As more and more workplaces are requiring their employees to get vaccinated against COVID-19, politicians are finding themselves facing questions about their own status, and some of them are not enjoying it, apparently.
Georgia Congresswoman Marjorie Taylor Greene‘s comments went viral when she declared that being asked her vaccine status was a violation of her rights, invoking HIPAA, the federal medical privacy law. And Spring Hill Rep. Blaise Ingoglia posted an email his staff received from Tampa Bay Times reporter Romy Ellenbogen Tuesday asking whether the Republican had been vaccinated.
“We’ve had some readers curious whether local politicians have been vaccinated or not, so we’re pulling together a list,” Ellenbogen wrote.
He replied 23 minutes later, flaying Ellenbogen for asking his staff, rather than him directly.
“This is some bullsh*t.” And then he added another tweet.
“Oh, by the way …come up with a better excuse for the question than ‘some readers’ are curious. That crap doesn’t work anymore.”
But it’s a perfectly legitimate line of questioning — especially in the context of this moment in time, a media ethicist said.
“We are in a heated conversation as a nation over the laws about who can require vaccinations,” said Kelly McBride, chair of the Craig Newmark Center for Ethics and Leadership at the Poynter Institute. “For everybody in the country, revealing your vaccination status is a signal. It’s a different signal depending on what that status is and who you are talking to.”

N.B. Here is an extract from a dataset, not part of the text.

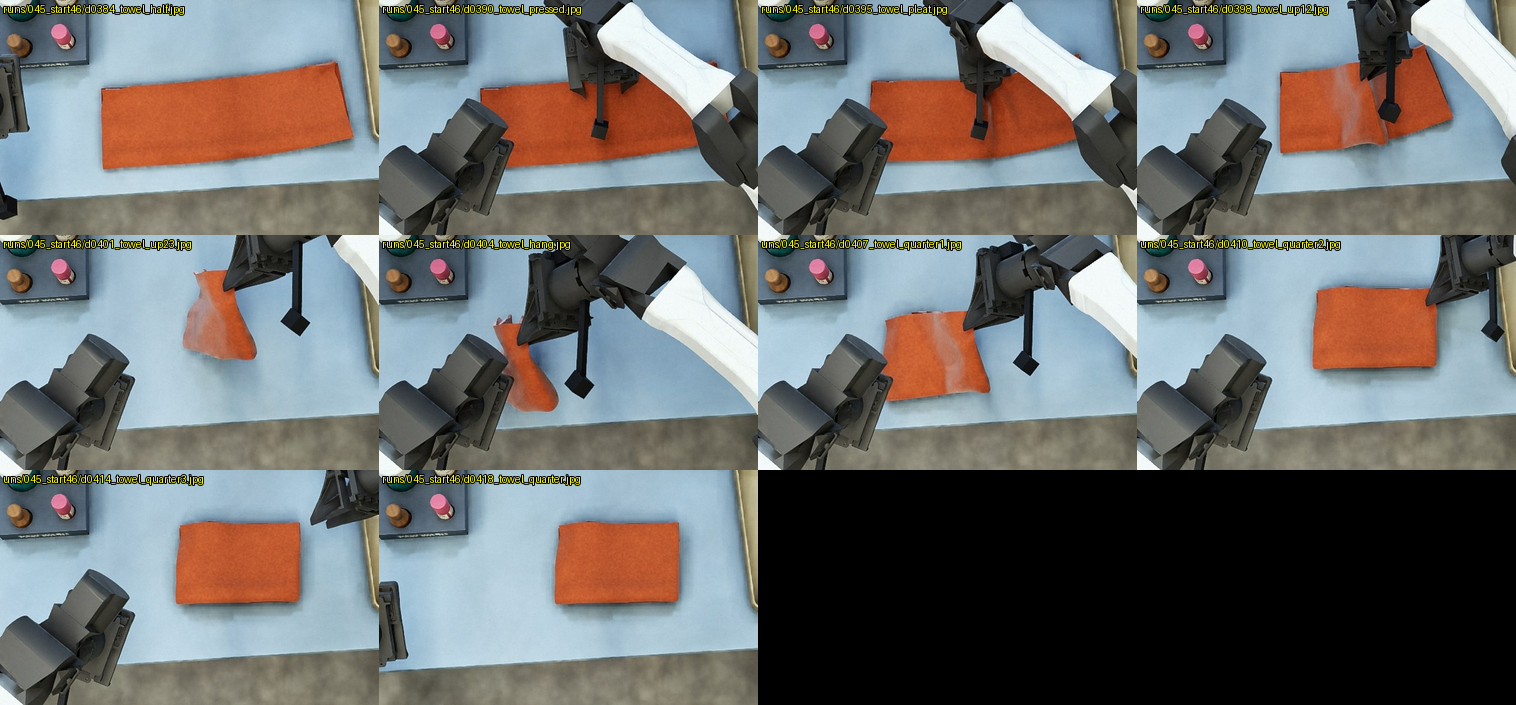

“If you refuse to reveal your status, that is also a signal and it’s a confusing one. And it’s intended to be confusing,” she added.
Just like Greene, many of those who responded to Ingoglia’s tweet appear to think that an inquiry about one’s vaccination status is a HIPAA violation, but it’s not. HIPAA does not preclude one from revealing their own medical information and it doesn’t prohibit anyone from asking.
Ingoglia got a lot of support for the tweet.
‘I missed where electeds give up their medical privacy & freedom once elected,” Christian Ziegler, Vice Chairman of the Republican Party of Florida wrote.
Ingoglia does not answer the question about whether he’s vaccinated on the Twitter thread. When asked by Florida Politics via text, he said, “I am.”
He said he was not available to discuss it further on Wednesday.